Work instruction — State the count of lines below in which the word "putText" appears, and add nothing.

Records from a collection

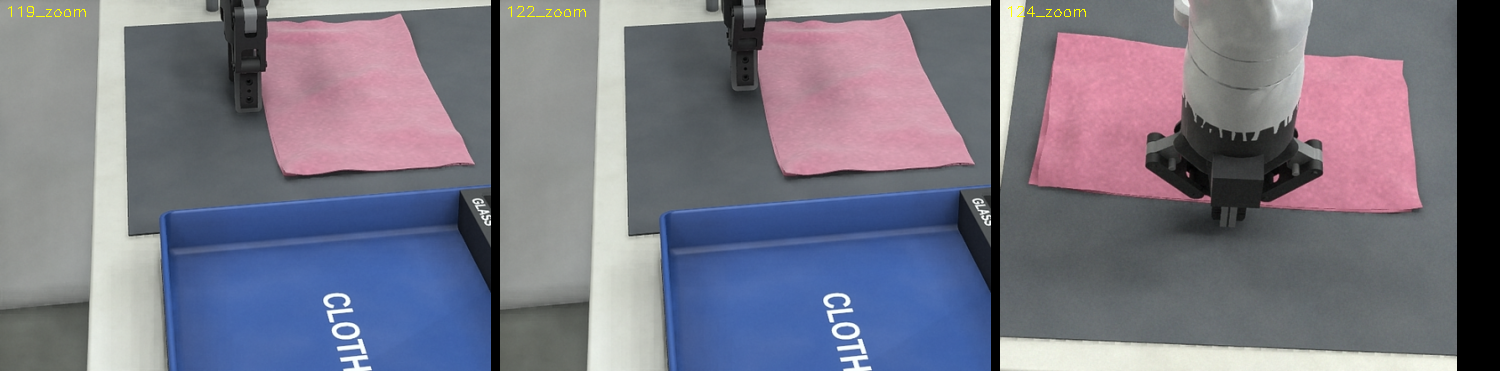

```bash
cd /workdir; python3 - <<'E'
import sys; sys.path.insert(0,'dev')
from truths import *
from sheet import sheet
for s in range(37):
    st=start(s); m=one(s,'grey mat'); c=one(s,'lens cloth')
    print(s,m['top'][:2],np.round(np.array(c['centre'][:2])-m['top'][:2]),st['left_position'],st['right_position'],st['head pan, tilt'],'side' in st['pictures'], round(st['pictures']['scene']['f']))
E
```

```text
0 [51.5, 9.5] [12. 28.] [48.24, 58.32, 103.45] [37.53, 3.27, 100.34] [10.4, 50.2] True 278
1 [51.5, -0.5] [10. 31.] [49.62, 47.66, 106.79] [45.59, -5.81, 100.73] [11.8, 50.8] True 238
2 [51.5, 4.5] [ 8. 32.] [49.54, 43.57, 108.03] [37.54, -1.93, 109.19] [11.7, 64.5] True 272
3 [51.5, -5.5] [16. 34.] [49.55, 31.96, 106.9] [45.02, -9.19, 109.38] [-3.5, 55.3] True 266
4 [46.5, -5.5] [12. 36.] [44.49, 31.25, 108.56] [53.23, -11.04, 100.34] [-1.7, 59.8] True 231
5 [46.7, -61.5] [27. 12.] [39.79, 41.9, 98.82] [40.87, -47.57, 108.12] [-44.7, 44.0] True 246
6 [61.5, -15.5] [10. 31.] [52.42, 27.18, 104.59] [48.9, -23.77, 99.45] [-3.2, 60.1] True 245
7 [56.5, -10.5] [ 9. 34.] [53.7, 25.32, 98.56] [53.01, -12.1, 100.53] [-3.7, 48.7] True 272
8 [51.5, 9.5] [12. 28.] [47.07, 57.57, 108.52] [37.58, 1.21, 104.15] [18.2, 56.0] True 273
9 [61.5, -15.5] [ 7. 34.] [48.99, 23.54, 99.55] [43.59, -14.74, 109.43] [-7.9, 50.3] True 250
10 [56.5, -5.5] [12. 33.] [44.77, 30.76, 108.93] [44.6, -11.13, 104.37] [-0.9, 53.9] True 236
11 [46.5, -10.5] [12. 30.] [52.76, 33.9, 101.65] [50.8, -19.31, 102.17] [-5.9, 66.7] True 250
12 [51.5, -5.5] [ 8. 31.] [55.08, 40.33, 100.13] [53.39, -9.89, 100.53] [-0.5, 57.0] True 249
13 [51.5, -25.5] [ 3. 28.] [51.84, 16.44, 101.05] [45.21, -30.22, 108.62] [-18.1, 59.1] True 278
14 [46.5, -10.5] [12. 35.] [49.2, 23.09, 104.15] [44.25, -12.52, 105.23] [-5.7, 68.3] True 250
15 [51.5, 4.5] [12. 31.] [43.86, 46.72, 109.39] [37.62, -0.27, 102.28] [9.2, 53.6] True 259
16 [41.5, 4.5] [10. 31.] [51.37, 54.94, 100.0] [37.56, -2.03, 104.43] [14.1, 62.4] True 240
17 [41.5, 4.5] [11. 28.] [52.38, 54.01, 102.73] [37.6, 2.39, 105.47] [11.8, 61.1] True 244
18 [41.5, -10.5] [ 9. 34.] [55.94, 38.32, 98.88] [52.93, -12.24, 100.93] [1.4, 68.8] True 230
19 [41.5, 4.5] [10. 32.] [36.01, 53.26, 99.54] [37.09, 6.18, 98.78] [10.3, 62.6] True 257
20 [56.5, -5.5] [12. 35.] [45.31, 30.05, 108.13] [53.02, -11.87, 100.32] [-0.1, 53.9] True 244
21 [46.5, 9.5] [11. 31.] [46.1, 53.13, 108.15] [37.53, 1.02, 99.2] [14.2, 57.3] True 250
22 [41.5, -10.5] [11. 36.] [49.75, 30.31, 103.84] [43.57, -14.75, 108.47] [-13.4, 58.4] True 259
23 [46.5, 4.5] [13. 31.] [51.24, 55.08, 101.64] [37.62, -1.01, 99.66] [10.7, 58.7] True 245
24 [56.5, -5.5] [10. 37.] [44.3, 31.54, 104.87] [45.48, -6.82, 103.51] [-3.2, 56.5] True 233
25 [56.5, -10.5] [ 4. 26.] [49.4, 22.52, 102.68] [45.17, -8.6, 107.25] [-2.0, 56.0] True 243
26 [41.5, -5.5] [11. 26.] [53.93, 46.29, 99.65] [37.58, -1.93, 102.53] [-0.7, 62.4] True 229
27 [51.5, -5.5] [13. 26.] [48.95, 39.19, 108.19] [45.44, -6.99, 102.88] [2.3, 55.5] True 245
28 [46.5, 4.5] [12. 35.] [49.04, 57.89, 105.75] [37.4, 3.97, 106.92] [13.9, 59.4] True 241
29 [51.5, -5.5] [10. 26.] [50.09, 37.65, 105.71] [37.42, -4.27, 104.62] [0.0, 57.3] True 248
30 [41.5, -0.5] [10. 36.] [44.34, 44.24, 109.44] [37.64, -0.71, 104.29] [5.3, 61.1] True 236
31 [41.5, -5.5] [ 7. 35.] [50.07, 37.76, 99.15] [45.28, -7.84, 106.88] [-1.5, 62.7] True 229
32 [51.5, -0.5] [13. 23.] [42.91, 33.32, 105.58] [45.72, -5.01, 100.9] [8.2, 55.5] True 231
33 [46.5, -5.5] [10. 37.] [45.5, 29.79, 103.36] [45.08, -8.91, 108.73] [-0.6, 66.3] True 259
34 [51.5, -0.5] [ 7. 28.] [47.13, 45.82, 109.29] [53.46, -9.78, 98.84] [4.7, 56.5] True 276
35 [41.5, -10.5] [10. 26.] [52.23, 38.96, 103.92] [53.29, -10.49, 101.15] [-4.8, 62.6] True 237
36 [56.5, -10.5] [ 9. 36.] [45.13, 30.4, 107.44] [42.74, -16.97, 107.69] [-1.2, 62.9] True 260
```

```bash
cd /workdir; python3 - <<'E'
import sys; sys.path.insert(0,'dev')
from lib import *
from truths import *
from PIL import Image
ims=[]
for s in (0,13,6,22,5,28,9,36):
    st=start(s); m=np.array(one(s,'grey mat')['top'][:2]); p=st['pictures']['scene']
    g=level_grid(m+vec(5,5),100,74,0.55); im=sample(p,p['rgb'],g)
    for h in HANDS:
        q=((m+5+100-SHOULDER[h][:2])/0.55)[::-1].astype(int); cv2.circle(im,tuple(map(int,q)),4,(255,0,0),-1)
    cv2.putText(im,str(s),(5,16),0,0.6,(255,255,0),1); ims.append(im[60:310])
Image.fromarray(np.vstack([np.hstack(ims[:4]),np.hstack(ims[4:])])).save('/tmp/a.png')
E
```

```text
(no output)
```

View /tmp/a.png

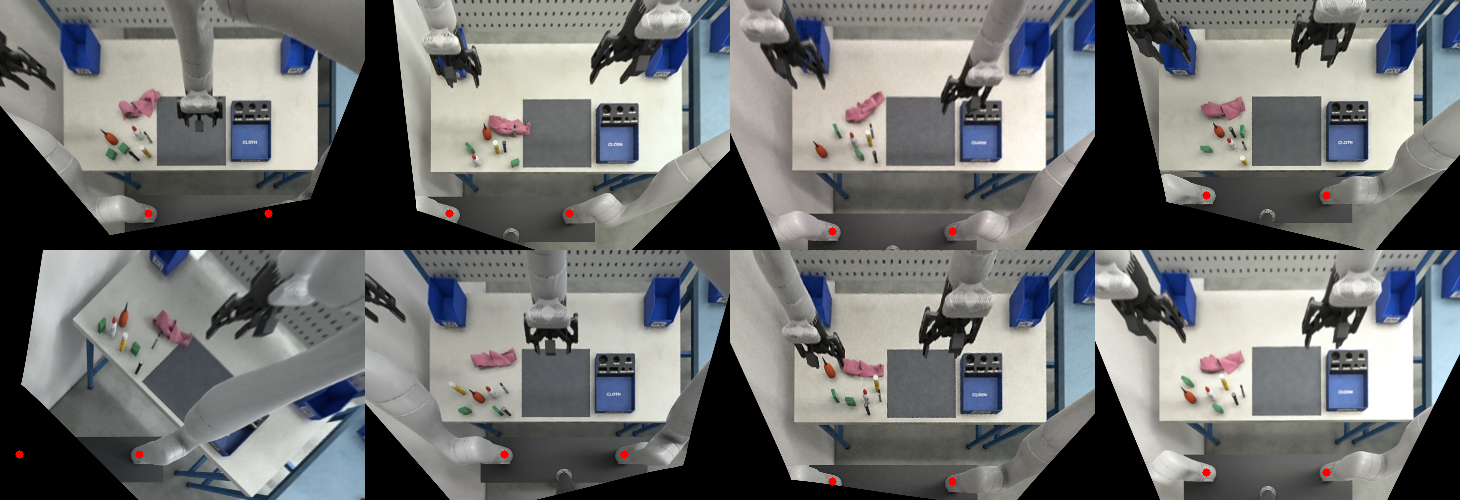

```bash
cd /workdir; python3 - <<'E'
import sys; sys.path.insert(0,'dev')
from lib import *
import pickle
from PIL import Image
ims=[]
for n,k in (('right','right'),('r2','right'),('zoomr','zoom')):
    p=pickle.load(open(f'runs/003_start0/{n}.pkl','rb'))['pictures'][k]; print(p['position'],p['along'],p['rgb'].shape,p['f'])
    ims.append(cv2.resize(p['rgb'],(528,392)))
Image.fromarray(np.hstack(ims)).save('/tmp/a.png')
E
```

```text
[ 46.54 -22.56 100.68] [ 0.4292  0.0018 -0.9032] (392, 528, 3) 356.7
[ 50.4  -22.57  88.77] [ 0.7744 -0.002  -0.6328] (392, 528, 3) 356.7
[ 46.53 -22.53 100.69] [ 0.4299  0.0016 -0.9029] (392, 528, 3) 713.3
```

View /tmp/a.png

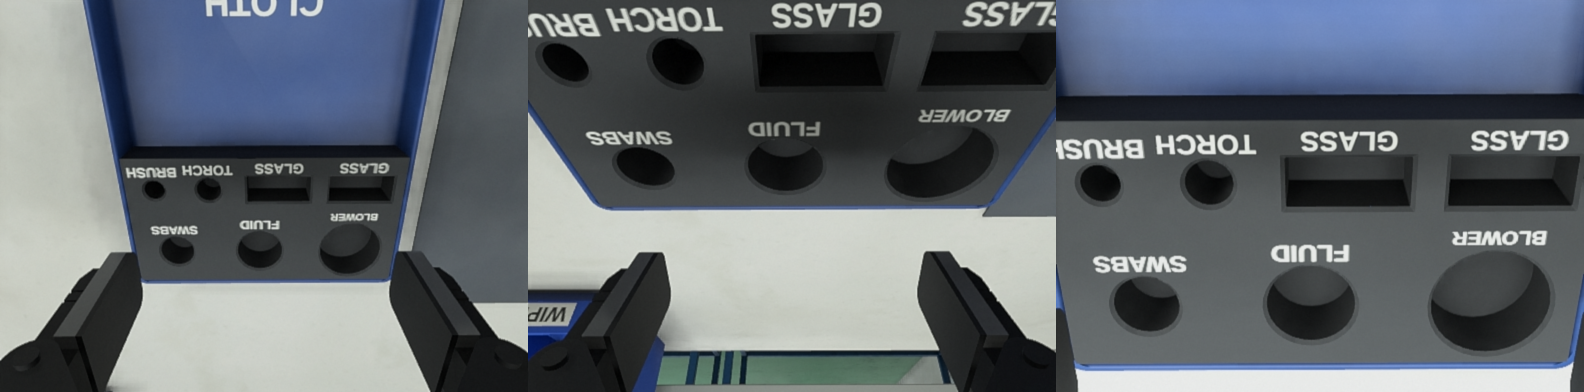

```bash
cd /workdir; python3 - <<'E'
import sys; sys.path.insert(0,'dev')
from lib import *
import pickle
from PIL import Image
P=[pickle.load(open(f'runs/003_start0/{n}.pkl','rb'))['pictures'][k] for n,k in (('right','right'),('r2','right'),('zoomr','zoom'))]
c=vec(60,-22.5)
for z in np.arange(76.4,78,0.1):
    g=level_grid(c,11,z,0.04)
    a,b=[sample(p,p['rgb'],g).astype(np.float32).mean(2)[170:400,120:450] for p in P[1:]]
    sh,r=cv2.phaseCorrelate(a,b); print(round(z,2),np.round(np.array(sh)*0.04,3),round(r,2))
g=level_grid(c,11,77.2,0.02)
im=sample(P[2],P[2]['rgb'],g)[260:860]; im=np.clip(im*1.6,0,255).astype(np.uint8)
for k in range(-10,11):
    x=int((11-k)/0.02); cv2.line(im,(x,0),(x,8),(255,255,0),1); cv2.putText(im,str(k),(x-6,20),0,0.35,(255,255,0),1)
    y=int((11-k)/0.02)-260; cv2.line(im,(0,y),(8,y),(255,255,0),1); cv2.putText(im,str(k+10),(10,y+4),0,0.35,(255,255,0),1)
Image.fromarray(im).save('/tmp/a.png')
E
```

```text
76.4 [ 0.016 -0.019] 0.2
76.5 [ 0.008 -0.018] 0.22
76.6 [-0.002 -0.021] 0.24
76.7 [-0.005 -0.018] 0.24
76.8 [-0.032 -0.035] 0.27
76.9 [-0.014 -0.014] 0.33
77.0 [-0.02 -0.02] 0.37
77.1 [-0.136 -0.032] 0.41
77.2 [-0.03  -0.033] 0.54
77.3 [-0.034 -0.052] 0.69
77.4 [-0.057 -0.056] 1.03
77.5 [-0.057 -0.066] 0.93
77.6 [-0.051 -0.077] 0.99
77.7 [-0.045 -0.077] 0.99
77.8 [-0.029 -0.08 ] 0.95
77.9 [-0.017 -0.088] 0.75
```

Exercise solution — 3